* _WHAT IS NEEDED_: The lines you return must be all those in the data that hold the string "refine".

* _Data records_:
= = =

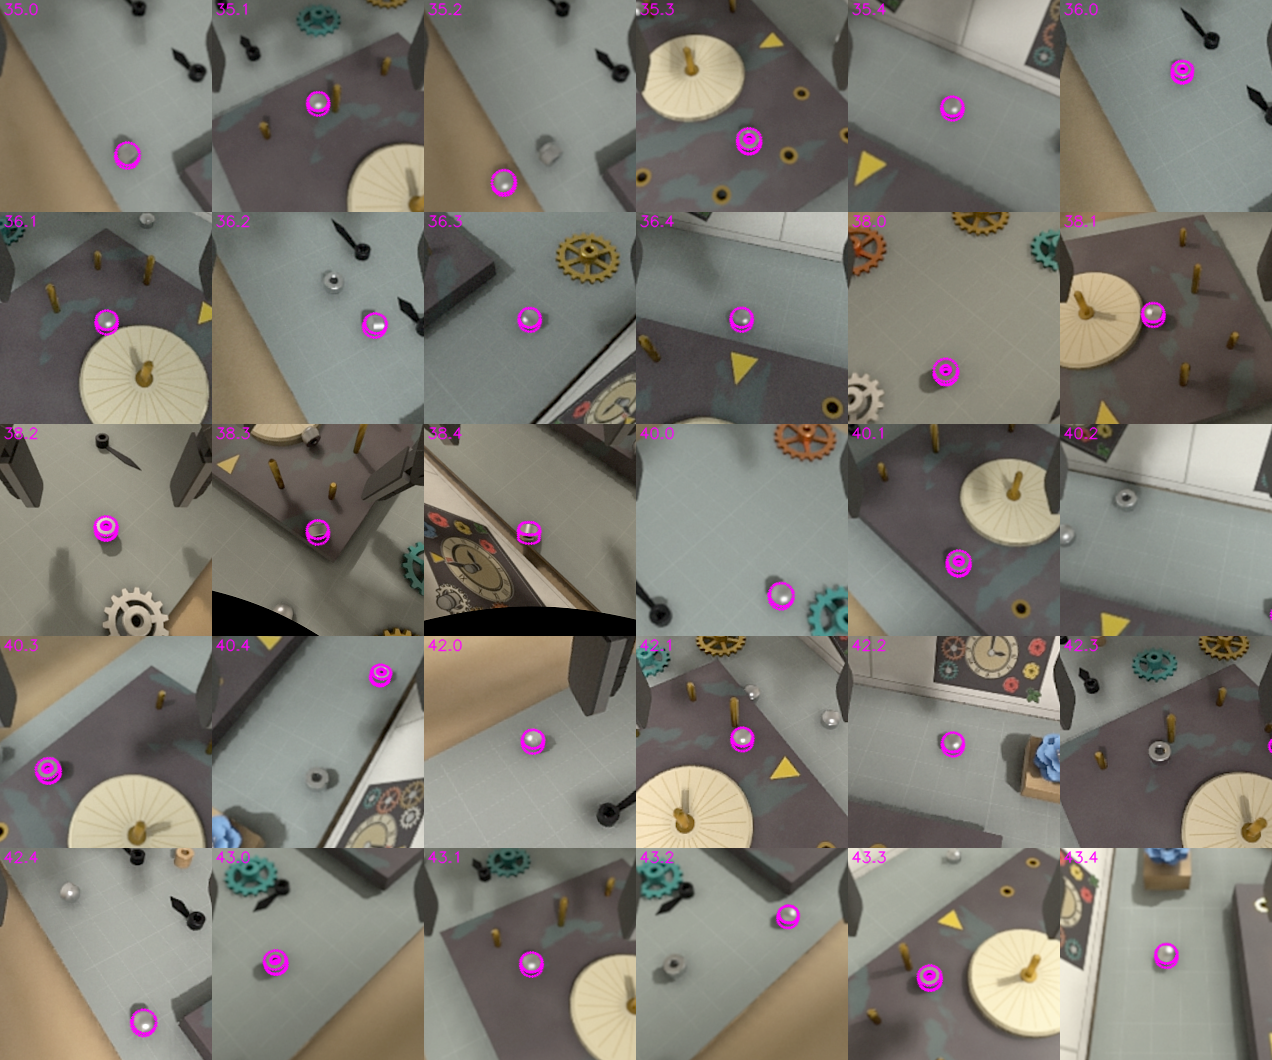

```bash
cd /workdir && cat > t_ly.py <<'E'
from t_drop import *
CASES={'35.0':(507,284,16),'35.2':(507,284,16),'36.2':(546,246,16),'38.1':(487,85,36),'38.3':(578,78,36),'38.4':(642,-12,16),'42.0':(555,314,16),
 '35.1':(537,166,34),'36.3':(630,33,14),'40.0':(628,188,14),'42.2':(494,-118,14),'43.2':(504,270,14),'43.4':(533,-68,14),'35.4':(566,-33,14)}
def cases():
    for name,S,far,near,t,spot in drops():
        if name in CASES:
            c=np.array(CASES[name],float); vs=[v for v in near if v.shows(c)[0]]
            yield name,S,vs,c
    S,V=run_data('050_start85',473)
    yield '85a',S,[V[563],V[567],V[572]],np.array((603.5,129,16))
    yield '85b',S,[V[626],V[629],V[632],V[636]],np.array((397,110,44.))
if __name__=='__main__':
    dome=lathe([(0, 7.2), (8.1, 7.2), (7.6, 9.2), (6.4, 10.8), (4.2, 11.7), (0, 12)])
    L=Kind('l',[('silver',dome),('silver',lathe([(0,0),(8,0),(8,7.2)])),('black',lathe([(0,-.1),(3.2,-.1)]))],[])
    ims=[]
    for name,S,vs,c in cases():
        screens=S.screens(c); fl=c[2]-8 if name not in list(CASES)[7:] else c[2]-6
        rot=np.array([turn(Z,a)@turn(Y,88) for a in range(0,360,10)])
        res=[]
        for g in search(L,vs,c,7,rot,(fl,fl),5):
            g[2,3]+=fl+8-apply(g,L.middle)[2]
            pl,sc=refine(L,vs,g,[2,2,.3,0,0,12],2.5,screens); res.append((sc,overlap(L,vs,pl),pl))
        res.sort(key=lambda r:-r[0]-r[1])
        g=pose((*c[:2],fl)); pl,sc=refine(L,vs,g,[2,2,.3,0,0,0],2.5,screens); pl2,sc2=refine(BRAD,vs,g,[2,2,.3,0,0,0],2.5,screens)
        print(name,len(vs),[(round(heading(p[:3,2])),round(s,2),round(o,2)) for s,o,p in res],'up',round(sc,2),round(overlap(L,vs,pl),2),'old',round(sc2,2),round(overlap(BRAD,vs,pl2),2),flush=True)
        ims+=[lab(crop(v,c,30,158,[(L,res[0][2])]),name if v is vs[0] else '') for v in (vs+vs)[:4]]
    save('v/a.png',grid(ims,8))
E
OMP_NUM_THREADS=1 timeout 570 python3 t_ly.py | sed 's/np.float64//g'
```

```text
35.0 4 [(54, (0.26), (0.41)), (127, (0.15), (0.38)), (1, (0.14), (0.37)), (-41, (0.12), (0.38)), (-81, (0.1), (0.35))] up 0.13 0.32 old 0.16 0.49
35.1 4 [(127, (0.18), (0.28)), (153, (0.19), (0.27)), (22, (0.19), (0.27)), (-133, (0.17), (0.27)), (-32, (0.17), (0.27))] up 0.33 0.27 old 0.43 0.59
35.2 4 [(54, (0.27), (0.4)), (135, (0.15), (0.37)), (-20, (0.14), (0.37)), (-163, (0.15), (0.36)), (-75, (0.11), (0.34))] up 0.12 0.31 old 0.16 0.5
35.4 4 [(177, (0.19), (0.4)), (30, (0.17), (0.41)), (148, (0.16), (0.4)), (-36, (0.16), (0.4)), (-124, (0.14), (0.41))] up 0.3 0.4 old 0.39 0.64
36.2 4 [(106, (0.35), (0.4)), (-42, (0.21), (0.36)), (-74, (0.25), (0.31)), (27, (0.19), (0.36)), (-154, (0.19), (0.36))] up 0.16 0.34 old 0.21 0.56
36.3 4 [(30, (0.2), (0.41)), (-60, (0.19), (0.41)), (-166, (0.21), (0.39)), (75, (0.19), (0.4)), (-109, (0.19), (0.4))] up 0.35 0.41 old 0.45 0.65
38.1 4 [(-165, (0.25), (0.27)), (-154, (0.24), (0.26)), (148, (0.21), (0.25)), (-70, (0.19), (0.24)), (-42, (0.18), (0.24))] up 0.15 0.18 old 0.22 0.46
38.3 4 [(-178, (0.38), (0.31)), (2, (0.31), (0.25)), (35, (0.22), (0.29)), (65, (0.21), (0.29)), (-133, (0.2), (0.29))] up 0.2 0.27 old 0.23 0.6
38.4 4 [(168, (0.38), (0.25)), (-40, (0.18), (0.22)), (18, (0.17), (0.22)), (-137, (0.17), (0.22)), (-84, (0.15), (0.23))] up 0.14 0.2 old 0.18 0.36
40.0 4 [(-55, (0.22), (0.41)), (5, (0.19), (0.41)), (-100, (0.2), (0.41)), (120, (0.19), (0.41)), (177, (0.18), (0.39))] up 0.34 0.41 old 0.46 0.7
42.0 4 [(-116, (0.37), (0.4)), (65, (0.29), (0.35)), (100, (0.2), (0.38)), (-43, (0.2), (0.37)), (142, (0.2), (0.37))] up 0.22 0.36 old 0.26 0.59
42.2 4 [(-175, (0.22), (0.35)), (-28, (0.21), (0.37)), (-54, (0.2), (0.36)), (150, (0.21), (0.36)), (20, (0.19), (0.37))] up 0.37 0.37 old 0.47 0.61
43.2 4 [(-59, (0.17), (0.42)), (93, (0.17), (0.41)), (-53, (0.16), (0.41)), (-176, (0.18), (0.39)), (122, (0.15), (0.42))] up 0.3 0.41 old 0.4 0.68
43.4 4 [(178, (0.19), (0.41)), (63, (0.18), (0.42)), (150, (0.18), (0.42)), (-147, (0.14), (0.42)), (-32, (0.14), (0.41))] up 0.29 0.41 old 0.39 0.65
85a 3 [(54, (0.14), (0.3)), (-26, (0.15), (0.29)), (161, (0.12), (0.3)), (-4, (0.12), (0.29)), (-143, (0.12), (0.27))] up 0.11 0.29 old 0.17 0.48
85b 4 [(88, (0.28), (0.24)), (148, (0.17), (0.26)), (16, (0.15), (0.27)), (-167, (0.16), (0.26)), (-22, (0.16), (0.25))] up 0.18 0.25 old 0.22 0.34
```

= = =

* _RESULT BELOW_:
            pl,sc=refine(L,vs,g,[2,2,.3,0,0,12],2.5,screens); res.append((sc,overlap(L,vs,pl),pl))
        g=pose((*c[:2],fl)); pl,sc=refine(L,vs,g,[2,2,.3,0,0,0],2.5,screens); pl2,sc2=refine(BRAD,vs,g,[2,2,.3,0,0,0],2.5,screens)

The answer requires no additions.